Of his opposition to the march, he says: "If we accept the march today, tomorrow they will do worse things."
Organisers of the march, who are vilified in public by the ultra-Orthodox, frequently suffer harassment and hire private security guards in the runup to the event. They regard the march as a fundamental test of democratic freedoms. "We are Jerusalemites and we are expressing our very, very basic civil rights," Noa Sattath, head of the Jerusalem Open House and organiser of the march, said before this year's event. Her group has a number of gay men and women from the ultra-Orthodox community. "They come here, they call us on the phone. There is always a big surge of activity after the march," she says. "But it is not easy for them at all."
Opposition to the gay march is one of many campaigns for the ultra-Orthodox. The community threatened a financially painful boycott of the national airline El Al last year, when a handful of planes flew on the sabbath to help passengers who had been stranded by a labour dispute. Eventually the airline, which suffered losses as a result of the dispute, agreed to take on an ultra-Orthodox "adviser", who would have a say on sabbath flights.
Harry Potter
There were even protests last month when some bookshops opened overnight on the sabbath for the first sales of the latest Harry Potter book. A growing number of buses in Jerusalem districts are segregating men and women, in deference to the demands of religious Jews, and businesses in the city which try to open on the sabbath are met with high-profile complaints and demonstrations.

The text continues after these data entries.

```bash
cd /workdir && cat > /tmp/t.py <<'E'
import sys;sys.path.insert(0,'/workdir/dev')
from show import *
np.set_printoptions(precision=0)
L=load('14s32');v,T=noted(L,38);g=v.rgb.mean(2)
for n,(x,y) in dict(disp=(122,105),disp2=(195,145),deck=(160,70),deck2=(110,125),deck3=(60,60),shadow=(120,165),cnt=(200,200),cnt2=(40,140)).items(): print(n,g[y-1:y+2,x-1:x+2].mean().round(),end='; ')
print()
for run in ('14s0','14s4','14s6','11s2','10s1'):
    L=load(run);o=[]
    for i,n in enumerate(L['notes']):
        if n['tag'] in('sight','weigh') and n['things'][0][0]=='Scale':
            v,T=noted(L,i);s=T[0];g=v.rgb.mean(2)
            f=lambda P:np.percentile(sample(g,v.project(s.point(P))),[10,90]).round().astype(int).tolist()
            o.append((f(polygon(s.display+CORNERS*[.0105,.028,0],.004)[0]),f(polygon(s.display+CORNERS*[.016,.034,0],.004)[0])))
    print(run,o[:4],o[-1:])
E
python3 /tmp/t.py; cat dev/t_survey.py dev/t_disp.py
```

Most ultra-Orthodox neighbourhoods are fenced off on Saturdays to keep drivers away.
Yet the clash between Israel's secular and religious Jews is not new. In the years after the creation of the state in 1948, a constitution was never drawn up, in part because of the difficulty in agreeing a relationship between religion and state. The community has made headlines in recent months, both with the gay pride march and a major debate on the renewal of a law exempting young members of the ultra-Orthodox community from national service. But some academics argue the community is not growing more influential, but is simply always active.
"It is very popular to say that the religious-secular conflict is growing and is the most serious conflict in society. I say a lot of this is ritualised," says Ira Sharkansky, emeritus professor of political science at Hebrew University in Jerusalem. Often the community simply hopes to raise new contributions from donors abroad, he says. "They always manage to put themselves on the agenda."